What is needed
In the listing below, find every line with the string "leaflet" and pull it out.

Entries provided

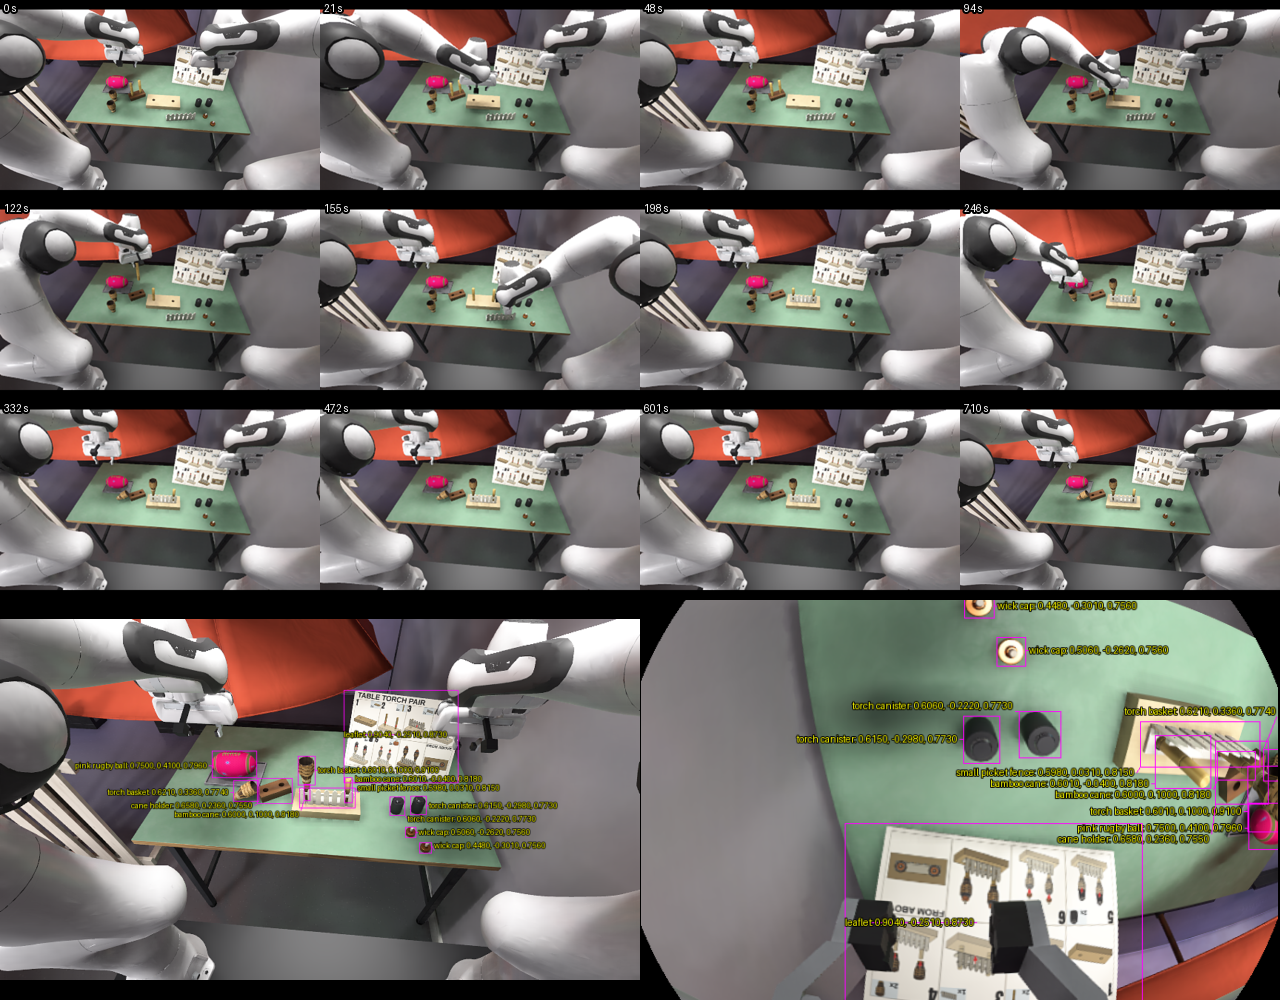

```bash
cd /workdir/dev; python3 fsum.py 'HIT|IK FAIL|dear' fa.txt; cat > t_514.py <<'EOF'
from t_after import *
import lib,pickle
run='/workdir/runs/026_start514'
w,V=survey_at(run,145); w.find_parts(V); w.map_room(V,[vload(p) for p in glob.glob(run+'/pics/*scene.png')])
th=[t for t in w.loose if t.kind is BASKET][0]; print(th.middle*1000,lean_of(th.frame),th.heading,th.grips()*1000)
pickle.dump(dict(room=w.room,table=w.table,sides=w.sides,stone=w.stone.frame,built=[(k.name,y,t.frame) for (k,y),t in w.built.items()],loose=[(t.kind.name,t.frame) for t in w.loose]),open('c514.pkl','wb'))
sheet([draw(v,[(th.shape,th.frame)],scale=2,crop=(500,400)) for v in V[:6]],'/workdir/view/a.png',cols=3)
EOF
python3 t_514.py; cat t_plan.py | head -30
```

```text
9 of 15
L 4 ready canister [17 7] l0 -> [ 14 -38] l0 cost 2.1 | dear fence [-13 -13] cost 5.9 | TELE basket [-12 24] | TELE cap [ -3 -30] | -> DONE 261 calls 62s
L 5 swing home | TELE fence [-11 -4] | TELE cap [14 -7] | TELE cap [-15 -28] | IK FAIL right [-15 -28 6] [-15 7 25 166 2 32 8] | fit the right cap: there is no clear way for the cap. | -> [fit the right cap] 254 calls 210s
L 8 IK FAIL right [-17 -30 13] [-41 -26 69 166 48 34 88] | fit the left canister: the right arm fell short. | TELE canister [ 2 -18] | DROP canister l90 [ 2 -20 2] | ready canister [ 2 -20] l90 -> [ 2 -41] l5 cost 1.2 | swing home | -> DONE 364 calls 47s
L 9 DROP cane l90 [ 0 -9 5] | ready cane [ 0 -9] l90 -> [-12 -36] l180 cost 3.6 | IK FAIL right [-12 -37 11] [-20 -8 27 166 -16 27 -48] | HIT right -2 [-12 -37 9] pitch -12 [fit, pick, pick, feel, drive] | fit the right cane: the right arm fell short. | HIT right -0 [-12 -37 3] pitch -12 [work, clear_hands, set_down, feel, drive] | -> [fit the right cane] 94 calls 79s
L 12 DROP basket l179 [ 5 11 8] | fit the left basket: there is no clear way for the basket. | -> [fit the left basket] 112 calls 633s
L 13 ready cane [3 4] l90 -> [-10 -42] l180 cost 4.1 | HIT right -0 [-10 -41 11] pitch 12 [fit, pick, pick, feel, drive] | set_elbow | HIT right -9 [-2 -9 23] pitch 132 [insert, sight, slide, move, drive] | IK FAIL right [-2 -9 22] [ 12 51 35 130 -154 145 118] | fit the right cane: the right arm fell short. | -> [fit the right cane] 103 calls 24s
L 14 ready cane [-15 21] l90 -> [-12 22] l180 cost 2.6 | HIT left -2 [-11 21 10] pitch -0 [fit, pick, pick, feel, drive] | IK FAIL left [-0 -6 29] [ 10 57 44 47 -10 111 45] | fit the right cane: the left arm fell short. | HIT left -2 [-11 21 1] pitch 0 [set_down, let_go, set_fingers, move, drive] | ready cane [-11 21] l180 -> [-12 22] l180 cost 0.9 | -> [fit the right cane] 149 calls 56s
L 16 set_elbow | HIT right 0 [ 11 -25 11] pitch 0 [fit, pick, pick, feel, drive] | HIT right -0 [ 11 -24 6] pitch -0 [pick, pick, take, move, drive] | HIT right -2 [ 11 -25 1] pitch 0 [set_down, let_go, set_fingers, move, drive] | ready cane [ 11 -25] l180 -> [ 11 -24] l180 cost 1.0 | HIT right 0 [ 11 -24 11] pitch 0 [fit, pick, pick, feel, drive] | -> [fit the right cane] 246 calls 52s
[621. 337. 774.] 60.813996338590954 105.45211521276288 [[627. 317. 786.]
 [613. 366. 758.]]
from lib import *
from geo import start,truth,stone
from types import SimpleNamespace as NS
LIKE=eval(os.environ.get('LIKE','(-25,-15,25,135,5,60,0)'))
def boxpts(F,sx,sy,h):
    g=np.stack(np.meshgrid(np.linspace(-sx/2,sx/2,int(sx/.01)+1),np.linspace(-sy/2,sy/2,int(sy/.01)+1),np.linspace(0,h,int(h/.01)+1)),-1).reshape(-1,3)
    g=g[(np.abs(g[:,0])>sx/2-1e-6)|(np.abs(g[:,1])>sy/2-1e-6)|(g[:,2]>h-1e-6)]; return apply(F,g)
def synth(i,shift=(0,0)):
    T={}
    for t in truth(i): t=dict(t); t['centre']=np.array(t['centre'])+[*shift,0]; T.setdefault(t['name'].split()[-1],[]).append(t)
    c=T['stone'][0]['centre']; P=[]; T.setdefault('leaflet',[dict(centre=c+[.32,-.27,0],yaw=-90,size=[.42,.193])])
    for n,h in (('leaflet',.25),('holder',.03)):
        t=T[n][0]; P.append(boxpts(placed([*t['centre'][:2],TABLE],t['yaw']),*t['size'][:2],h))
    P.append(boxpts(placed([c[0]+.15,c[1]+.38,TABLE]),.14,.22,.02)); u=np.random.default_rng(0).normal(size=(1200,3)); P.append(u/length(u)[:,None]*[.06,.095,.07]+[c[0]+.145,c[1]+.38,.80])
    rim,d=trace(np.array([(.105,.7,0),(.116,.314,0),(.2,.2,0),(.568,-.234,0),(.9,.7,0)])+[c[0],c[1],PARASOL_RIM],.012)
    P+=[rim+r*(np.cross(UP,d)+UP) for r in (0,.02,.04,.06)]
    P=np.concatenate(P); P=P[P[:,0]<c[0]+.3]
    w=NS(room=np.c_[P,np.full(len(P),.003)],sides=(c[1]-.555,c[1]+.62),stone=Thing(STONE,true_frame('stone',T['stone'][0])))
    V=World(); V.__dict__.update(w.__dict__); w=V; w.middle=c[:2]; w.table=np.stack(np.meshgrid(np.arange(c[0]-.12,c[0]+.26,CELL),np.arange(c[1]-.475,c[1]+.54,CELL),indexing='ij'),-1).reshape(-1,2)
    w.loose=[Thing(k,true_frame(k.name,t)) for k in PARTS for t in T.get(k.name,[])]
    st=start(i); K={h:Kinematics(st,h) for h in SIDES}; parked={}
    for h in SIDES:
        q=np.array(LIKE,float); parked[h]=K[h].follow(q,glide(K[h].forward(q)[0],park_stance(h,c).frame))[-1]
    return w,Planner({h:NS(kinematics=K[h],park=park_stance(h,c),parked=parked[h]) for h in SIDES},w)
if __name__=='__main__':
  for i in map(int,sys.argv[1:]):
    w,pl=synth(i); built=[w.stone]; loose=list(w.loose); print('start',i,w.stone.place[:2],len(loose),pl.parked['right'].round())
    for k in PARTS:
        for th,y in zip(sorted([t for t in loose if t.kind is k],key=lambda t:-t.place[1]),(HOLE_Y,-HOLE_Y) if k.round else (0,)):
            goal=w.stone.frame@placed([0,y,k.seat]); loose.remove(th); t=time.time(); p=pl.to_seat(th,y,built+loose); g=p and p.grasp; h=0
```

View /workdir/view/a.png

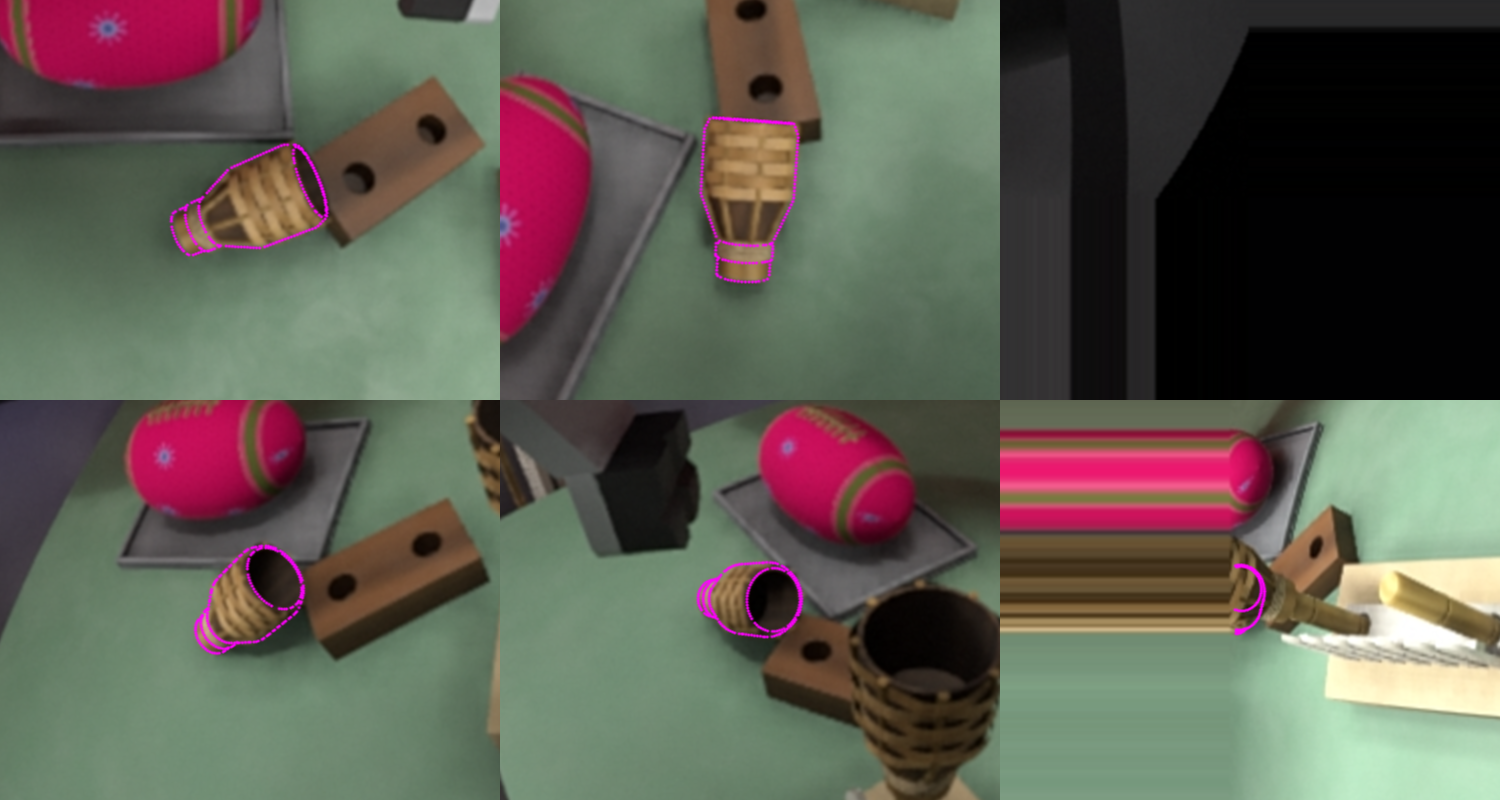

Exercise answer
    c=T['stone'][0]['centre']; P=[]; T.setdefault('leaflet',[dict(centre=c+[.32,-.27,0],yaw=-90,size=[.42,.193])])
    for n,h in (('leaflet',.25),('holder',.03)):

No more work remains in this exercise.